Ever since US Treasury yields began improving in November, I’ve been accumulating a modest portfolio of 3-, 4-, and 5-year Wells Fargo Bank CDs.

Because Wells Fargo’s highest posted rate for direct CDs in California is a whopping 55 basis points (its 58-month special, with relationship bonus), I’ve been building this portfolio by purchasing the bank’s highly-competitive, non-callable brokered CDs. Late last month, for example, I bought, through Scottrade, a 3-year new issue CD yielding 1.80% and a 5-year new issue CD yielding 2.30%, using funds from a maturing 2.00% APY San Diego County Credit Union CD.

The purchase of even a small position in brokered CDs outside of my IRA accounts represents a significant departure for me from past investing practices.

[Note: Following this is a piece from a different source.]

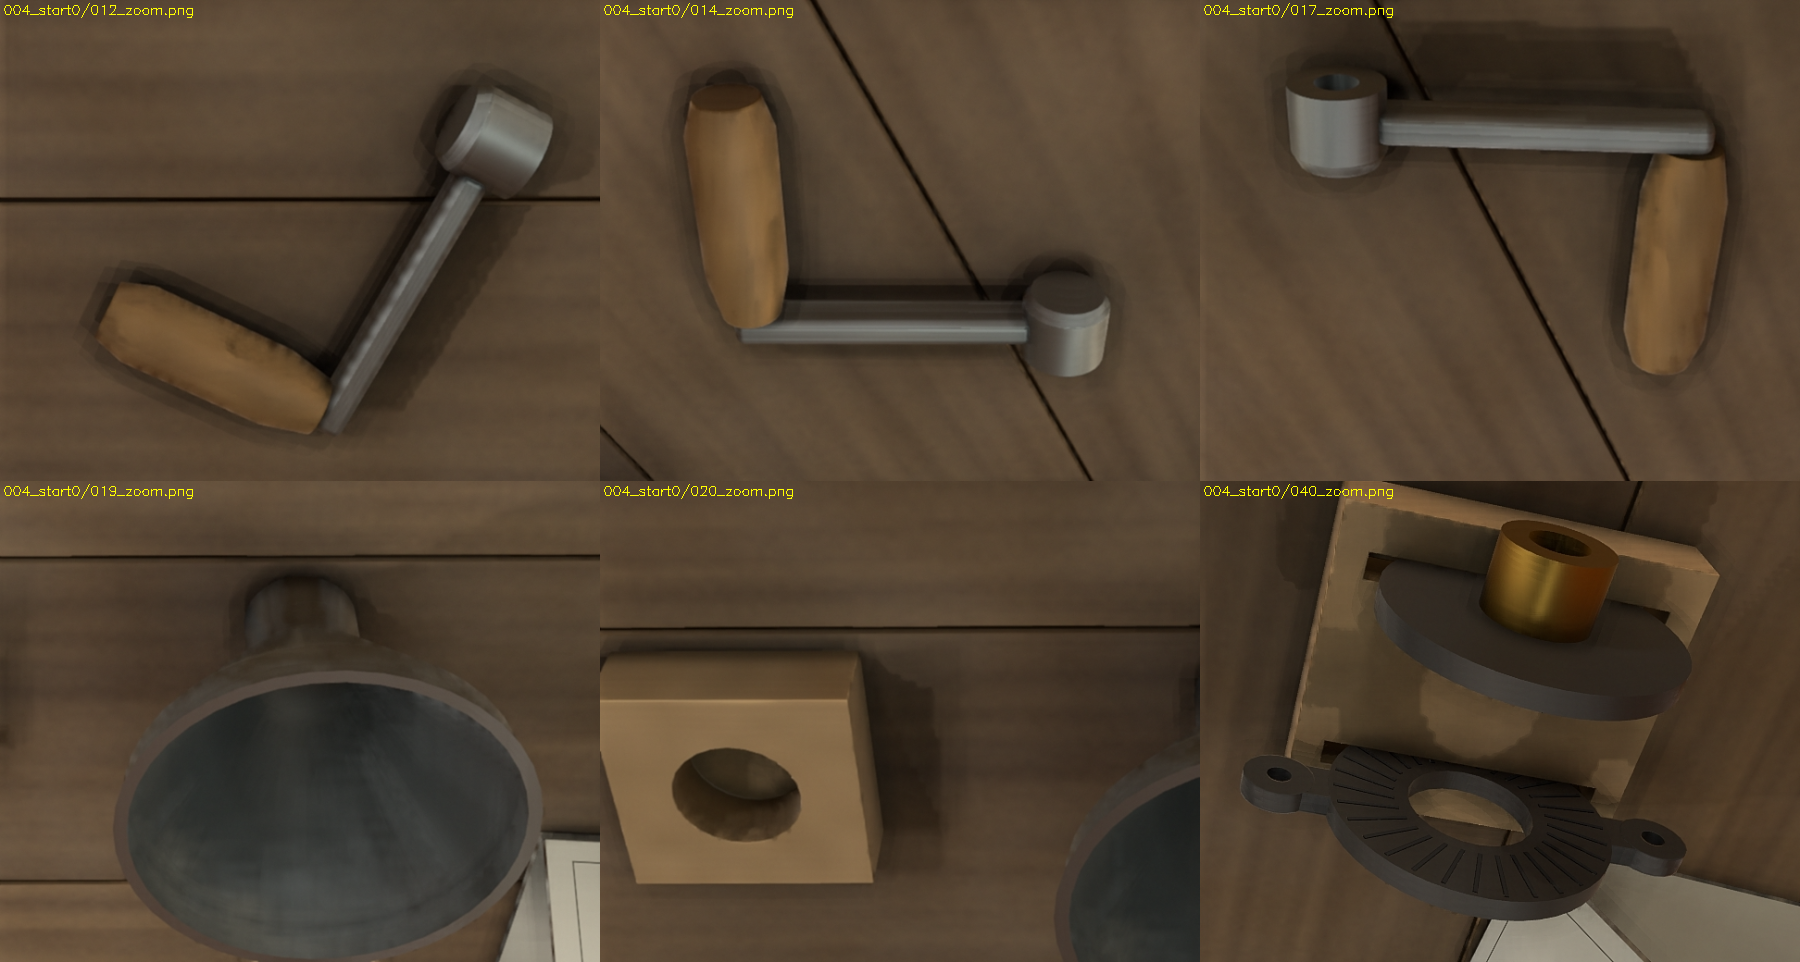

Taking Advantage of Recent Higher Rates for Brokered CDs

In a two-part Blog post last summer, I compared my experience investing IRA assets in both direct CDs and brokered CDs. That piece covered the key features of, and some pros and cons of investing my IRA portfolio in, brokered CDs. I indicated that, based principally on the administrative convenience afforded by brokered CDs, I’d moved a large portion of my IRA portfolio from direct IRA CDs into brokered CDs over the last few years.

For my larger non-IRA portfolio, I’ve always gone the other way—establishing CDs directly with banks and credit unions, and eschewing brokered CDs. The principal drawback of brokered CDs, from my perspective, is their limited liquidity—they don’t provide for early withdrawals at the option of the owner, and have a relatively thin market. Also, brokered CD yields are usually lower than the APYs on direct CDs of the same bank with identical maturities.

The principal drawback of brokered CDs, from my perspective, is their limited liquidity—they don’t provide for early withdrawals at the option of the owner, and have a relatively thin market.

This disparity in yields, however, sometimes flips. Because there’s a market for brokered CDs, their rates are often more sensitive to moves in Treasury yields than are those of direct CDs. Occasionally, when Treasury yields are rising, the rates offered on brokered CDs of a bank exceed those posted for the bank’s direct CDs of like maturity.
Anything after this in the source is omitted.